ISSCC Report (5)

At the International Solid-State Circuits Conference a one-day forum was organized and chaired by Johannes Solhusvik (Aptina) entitled : “High-Speed Imaging Technologies”.  An appealing program was put together, and here I would like to list a few highlights.  After the opening by Johannes, the following topic were discussed :

       Boyd Fowler (Fairchild Imaging) : “High Speed CMOS Pixel Physics and Electronics”. Boyd’s talk showed that high-speed imaging is more than just a fast readout !  From his presentation the following lessons could be learned :

o   QE and MTF are inversely related : a larger QE needs to allow collection of deeply generated electrons, but unfortunately deeper generated electrons will freely diffuse through the non-depleted substrate and cause contrast losses,

o   carrier transport needs to be dominated by drift for high-speed detection, if the carrier transport is dominated by diffusion, it will take too long before the carriers are collected in the diodes,

o   lag must be eliminated during carrier transport,

o   digital readout (in-pixel ADC) is about an order magnitude faster than analog,

o   high speed sensors need to be fully depleted on a thin substrate, this is basically a combination of the aforementioned arguments.

Some of these statements were illustrated by means of simulations.

       Jan Bosiers (DALSA) : “High-Speed Imaging with CCDs”.  His talk contained details about :

o   high-speed operation of CCDs in general,

o   high-speed readout architectures,

o   high speed capture concepts and

o   details about a high speed CCD imaging sub-system.

Jan’s talk contained quite some details about the ISIS sensor of prof. Etoh (fabricated by DALSA).  This device (with BSI !) is capable to capture 1 M frames per second.  Great animations (with an NHK camera) showed the capabilities of this camera and sensor.

       Guy Meynants (CMOSIS) : “High speed CMOS image sensor architectures”.  In his talk Guy addressed the following topics :

o   High speed CIS architectures with an analog output, focusing on column load schemes, track-and-hold circuit, column amplifier, multiplexer design, ROI readout, column bus construction, analog buffers and power multiplexing,

o   High speed CIS architectures with ADC on-chip, with column ADC, global shuttering.

Guy’s conclusion was actually straight forward : parallelism is heavily applied to speed up the devices.  He illustrated this with many examples and with a nice demo at the end of his talk.

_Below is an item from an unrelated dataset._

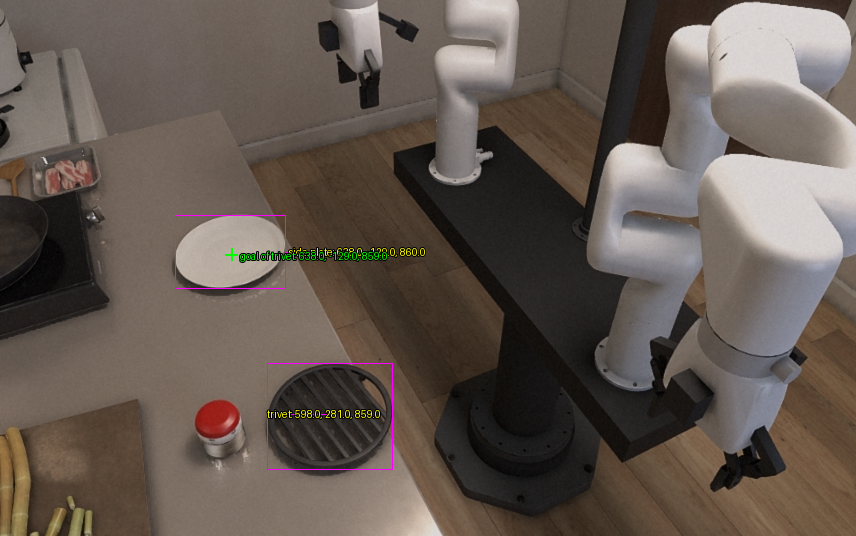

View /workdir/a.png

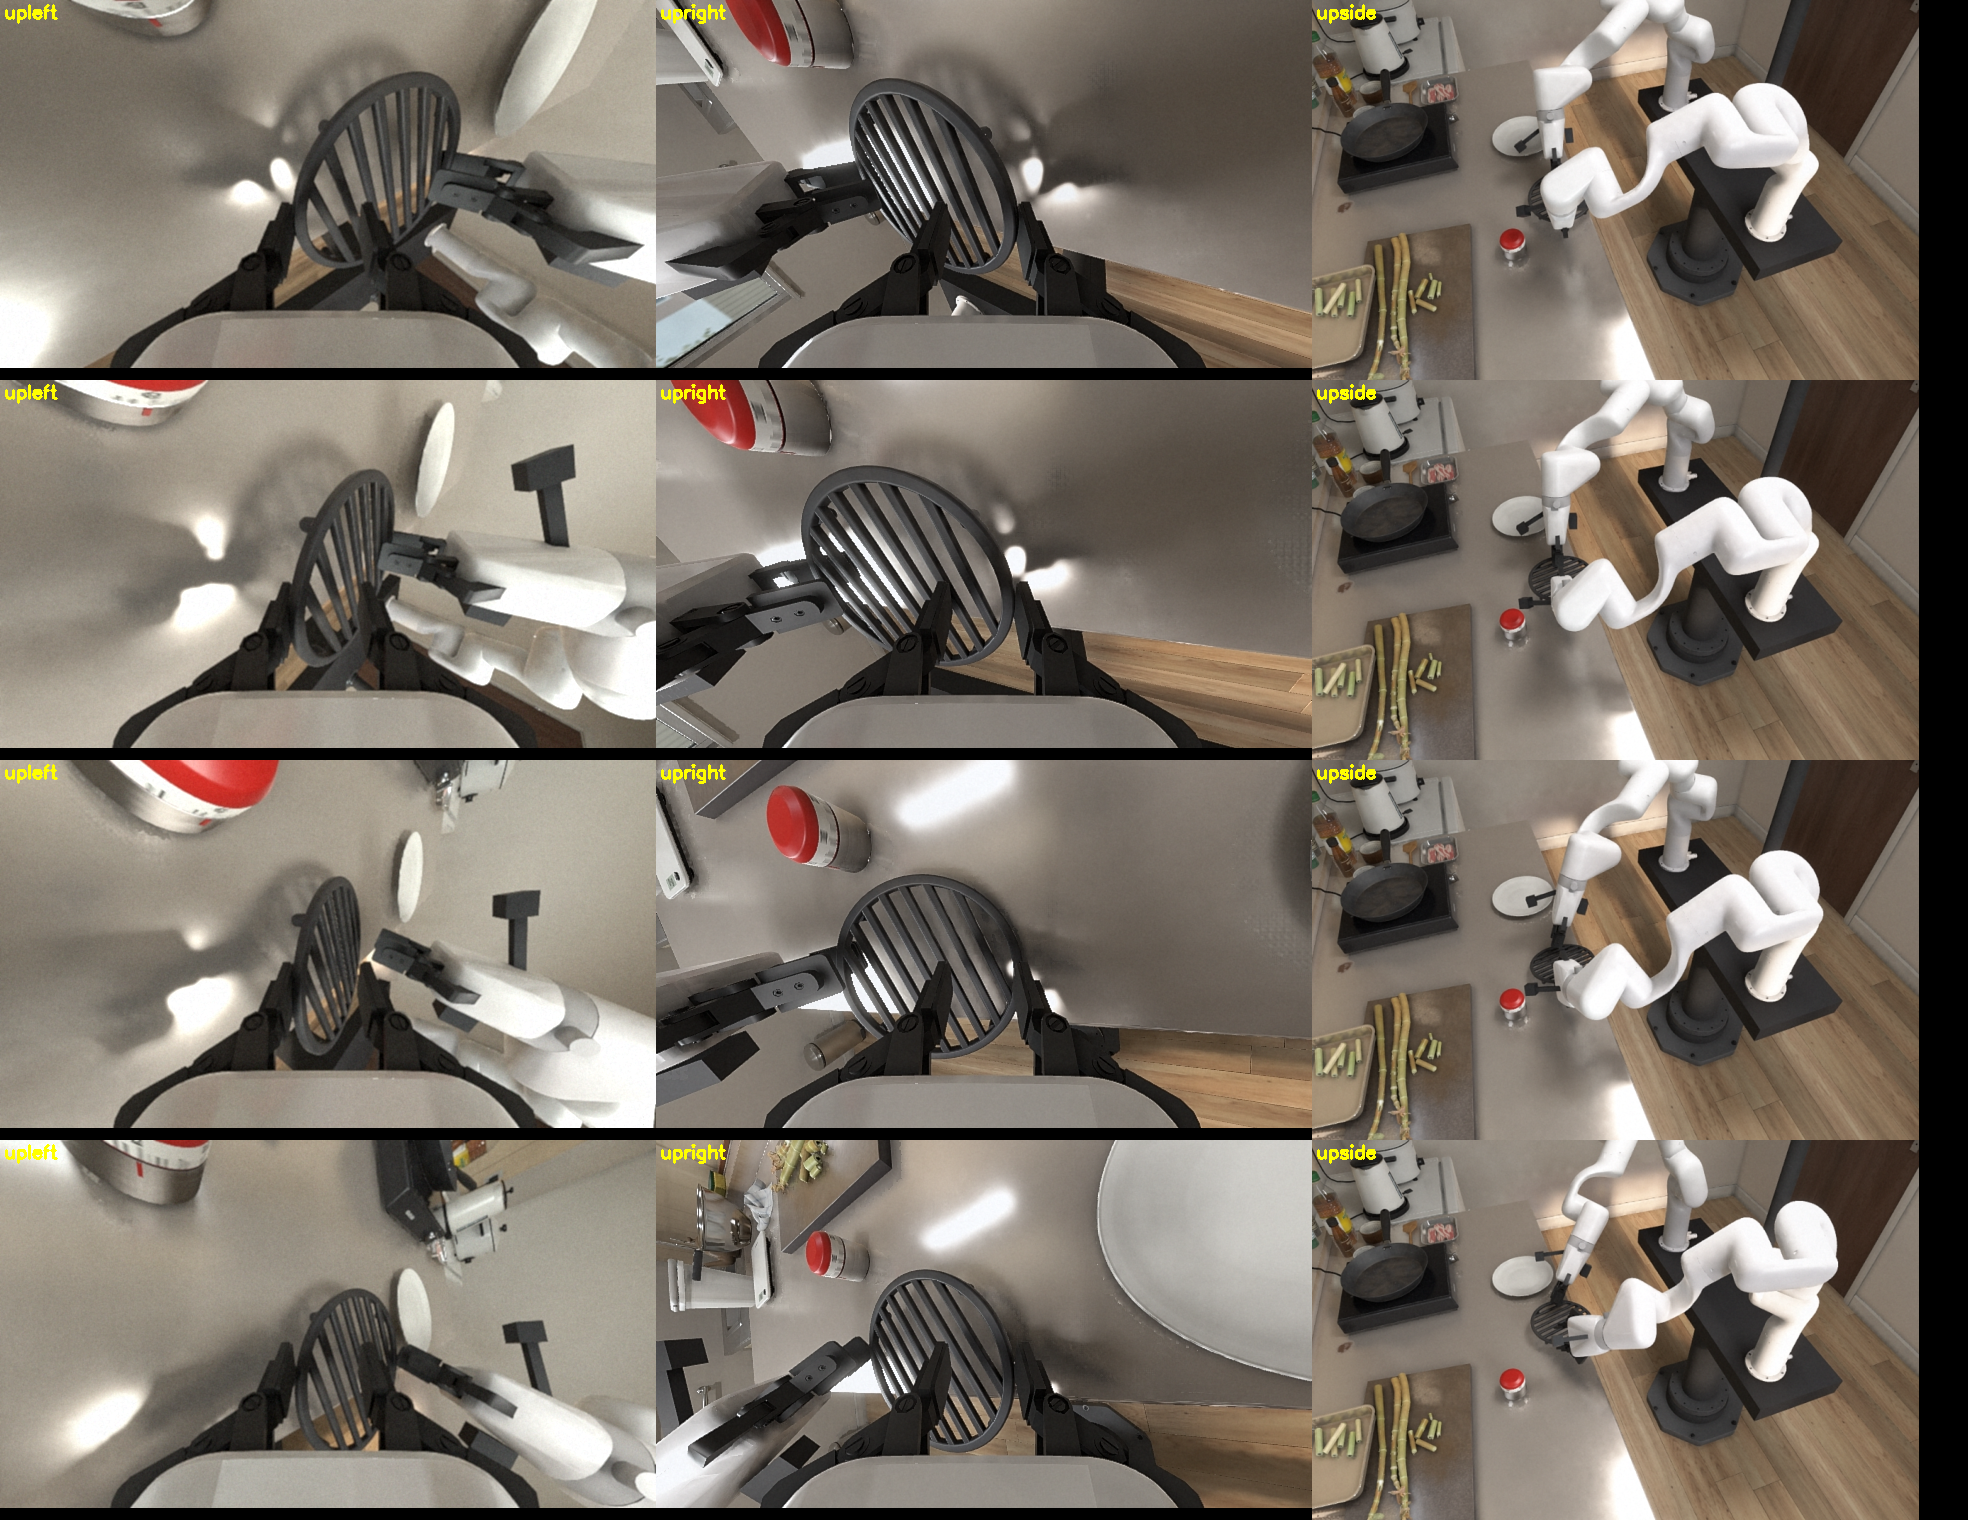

       Shoji Kawahito (Shizuoka University and Brookman Technology) : “Column readout circuit design for high-speed low-noise imaging”.  The following items were addressed :

o   Analog versus digital column readout,

o   Column readout with preamplifier,

o   Columns level ADC with accelerated readout timing,

o   Source follower noise analysis,

o   Column ADC with preamplifier and CDS,

o   Column parallel ADC architectures,

o   Digital CDS

o   Figure of merit of column ADC and imagers.

 

Will be continued,

 

Albert 14-02-2010.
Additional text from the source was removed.